Since a material with a porosity of 0- or more is used, both the heat capacity and thermal conductivity are smaller than an exhaust gas filter made by extrusion molding such as cordierite, which is made of sintered powder and has a porosity of 35 to 55%. Therefore, the heat generated in the soot combustion part can be quickly removed by a large amount of exhaust gas, making it possible to prevent localized abnormal overheating of the filter material. On the other hand, the temperature required to maintain combustion is maintained only in the immediate vicinity of the burning part due to low thermal conductivity, and therefore rapid combustion or extinguishing due to cooling may occur, but at a gentle and highly desirable rate. It performs combustion. Therefore, stable regeneration processing can be performed without causing overheating caused by rapid combustion and melting and damaging the exhaust gas filter.

Effects of the Invention By attaching an electric resistance heating element to the end of the exhaust gas inlet side of a diesel exhaust gas filter made of porous ceramic, captured soot can be easily ignited, and the filter can be regenerated through stable combustion. This allows the diesel exhaust gas filter to withstand repeated treatments and have a long lifespan.

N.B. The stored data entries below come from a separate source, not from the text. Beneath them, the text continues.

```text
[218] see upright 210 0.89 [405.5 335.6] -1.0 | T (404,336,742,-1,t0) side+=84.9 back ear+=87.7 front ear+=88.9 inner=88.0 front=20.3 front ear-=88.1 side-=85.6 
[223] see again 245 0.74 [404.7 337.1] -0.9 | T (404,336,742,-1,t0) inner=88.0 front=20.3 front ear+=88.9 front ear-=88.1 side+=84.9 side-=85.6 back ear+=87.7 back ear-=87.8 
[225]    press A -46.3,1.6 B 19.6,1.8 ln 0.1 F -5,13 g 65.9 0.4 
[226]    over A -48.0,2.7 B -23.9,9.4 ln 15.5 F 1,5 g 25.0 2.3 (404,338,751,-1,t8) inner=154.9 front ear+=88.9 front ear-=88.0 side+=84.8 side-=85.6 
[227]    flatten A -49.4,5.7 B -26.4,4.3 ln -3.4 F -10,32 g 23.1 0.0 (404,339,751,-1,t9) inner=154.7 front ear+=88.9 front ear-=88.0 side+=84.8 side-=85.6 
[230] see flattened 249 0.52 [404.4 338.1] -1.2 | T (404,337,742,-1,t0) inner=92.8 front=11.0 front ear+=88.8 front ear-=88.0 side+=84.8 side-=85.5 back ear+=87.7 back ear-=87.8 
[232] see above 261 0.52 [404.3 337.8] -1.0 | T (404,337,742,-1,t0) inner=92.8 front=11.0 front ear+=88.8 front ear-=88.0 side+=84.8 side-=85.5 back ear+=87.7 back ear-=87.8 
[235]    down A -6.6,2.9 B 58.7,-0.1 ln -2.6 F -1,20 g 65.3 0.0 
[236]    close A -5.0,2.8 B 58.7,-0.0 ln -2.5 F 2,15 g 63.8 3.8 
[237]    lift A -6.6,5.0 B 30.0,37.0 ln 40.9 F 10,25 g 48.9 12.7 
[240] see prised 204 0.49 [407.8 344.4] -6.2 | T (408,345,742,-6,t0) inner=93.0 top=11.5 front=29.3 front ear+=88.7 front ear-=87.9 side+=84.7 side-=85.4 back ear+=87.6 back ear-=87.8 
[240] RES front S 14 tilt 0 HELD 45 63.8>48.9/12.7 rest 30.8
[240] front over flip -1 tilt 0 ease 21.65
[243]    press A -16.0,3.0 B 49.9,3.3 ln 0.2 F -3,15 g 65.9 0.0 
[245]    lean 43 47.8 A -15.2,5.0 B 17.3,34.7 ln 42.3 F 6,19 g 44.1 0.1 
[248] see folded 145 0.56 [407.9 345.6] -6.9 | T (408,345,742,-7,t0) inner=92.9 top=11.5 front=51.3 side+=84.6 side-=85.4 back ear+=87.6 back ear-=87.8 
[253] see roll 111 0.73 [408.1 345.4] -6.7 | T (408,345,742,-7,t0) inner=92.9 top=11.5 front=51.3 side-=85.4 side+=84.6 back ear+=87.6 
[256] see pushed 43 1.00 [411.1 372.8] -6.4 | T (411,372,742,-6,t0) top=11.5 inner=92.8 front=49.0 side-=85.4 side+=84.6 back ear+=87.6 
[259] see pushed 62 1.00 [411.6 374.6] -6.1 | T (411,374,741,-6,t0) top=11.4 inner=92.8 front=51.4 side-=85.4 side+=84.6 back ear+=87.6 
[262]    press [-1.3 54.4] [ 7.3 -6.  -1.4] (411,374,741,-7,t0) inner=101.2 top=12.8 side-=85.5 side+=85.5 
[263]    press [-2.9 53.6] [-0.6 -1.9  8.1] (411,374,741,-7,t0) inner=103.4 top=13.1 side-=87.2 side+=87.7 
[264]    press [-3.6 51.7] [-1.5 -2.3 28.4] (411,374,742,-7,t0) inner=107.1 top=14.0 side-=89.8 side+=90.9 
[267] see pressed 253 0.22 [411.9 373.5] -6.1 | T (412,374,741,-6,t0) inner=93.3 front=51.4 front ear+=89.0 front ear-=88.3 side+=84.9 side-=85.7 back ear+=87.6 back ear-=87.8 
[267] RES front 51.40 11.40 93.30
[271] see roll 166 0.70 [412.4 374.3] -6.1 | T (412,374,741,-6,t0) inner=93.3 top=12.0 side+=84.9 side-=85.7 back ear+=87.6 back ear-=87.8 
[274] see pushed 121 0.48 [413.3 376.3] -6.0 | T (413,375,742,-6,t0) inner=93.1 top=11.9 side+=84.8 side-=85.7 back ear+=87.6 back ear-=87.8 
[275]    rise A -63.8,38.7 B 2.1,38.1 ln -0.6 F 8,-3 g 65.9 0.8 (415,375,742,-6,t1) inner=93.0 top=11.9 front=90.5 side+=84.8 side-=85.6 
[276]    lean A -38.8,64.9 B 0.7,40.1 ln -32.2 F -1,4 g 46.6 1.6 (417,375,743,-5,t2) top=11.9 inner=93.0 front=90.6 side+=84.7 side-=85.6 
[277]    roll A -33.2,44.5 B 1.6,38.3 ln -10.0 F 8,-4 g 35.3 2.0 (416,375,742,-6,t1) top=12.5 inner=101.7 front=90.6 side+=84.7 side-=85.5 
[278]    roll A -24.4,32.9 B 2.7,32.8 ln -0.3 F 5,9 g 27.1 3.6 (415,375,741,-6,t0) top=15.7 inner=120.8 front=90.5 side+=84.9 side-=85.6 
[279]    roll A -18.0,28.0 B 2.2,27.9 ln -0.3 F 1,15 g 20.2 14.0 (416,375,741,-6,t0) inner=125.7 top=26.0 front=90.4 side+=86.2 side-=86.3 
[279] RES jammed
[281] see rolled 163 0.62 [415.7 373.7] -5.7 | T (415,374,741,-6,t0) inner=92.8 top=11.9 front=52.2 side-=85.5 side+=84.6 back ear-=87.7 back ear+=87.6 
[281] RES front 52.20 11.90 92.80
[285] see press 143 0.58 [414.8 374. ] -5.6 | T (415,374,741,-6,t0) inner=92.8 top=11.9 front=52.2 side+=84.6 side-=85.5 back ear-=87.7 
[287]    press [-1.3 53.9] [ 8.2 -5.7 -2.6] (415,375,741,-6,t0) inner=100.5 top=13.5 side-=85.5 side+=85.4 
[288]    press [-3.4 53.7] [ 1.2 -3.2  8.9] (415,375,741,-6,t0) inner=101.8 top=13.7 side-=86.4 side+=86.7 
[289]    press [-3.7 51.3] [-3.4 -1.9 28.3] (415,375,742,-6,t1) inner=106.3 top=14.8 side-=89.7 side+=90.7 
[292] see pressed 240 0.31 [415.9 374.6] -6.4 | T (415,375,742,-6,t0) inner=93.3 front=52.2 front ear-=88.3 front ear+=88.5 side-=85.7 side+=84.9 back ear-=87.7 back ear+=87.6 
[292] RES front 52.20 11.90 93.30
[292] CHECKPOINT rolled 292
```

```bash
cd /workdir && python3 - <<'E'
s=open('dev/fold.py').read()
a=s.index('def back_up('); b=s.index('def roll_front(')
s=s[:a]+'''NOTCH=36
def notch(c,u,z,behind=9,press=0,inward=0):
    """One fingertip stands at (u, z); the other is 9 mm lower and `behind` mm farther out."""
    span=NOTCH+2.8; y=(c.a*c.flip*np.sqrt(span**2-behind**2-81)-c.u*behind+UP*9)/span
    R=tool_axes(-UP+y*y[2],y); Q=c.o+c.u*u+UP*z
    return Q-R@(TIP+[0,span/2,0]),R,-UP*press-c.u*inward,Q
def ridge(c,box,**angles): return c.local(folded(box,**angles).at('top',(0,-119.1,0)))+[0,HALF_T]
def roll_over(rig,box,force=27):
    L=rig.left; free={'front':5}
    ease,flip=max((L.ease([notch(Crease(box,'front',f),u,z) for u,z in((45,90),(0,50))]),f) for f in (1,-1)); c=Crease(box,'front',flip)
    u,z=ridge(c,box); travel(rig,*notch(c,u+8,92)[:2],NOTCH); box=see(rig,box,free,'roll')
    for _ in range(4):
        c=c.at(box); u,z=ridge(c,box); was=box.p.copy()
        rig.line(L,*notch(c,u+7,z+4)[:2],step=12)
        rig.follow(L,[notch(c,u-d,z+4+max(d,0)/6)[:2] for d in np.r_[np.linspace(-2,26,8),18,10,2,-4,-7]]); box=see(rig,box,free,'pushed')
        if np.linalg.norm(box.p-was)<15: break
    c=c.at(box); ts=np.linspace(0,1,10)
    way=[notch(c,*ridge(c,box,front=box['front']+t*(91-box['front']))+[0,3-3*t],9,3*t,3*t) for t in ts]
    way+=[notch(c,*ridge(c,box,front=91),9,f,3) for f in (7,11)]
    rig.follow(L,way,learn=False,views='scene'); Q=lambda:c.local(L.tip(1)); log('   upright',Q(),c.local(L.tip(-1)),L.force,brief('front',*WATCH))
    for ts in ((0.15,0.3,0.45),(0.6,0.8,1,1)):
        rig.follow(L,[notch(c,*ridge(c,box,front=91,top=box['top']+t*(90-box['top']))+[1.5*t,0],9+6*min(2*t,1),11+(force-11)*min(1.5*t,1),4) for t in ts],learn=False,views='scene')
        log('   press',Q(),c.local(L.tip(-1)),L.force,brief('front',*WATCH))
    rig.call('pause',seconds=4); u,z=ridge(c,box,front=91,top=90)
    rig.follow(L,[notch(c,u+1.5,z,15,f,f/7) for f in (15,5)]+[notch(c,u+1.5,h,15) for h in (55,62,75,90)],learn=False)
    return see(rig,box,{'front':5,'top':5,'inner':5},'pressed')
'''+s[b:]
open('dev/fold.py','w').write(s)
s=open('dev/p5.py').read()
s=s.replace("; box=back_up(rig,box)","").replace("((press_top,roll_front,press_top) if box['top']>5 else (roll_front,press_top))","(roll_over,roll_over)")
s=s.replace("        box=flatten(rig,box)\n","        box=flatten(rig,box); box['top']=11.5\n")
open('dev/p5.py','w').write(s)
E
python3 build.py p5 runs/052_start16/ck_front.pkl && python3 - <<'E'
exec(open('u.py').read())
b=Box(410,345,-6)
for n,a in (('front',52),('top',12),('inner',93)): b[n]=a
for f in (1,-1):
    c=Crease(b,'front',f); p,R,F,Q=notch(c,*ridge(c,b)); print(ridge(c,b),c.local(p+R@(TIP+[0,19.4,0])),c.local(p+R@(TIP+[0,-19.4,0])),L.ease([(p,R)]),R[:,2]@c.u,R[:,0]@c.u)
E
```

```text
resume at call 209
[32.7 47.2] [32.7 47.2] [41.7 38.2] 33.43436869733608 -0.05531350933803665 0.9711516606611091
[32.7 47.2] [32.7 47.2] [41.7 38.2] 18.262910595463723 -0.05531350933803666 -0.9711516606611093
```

[Brief explanation of drawings]

Fig. 1 is an overall configuration diagram of an exhaust gas filter in which a heating element is embedded according to an embodiment of the present invention, Fig. 2 is a partial sectional view showing the state of the part in which the heating element of Fig. 1 is embedded, and Fig. 3 shows the heat generation Fig. 4 is a partial configuration diagram showing a state in which the body is attached and fixed to the exhaust gas inflow side end, and Fig. 4 is a graph showing the change in pressure loss of the exhaust gas filter over time when the diesel engine runs at a constant speed of 64 Krn/h. ...Exhaust gas filter, 5, 6a, 5b...
...heating element. Name of agent: Patent attorney Toshio Nakao and 1 other person @1
figure

Claims (5)

[Claims] (1) A diesel exhaust gas filter in which an electrical resistance heating element is provided within the diesel exhaust gas filter, which is formed by alternately closing the cell ends of a honeycomb structure made of porous ceramic. (2) The diesel exhaust gas filter according to claim 1, wherein the heating element is embedded in the exhaust gas inflow side end and is provided so as to be able to come into contact with the inflowing exhaust gas. (3) The diesel exhaust gas filter according to claim 1, wherein the heating element is attached and fixed to the exhaust gas inflow side end and is provided so as to be able to come into contact with the inflowing exhaust gas. (4) Claim 1, characterized in that the heating element is coated with at least one of a heat-resistant alloy and a heat-resistant oxide.
Diesel exhaust gas filter as described in section. (5) The diesel exhaust gas filter according to claim 1, wherein the porous ceramic is made of fiber ceramic.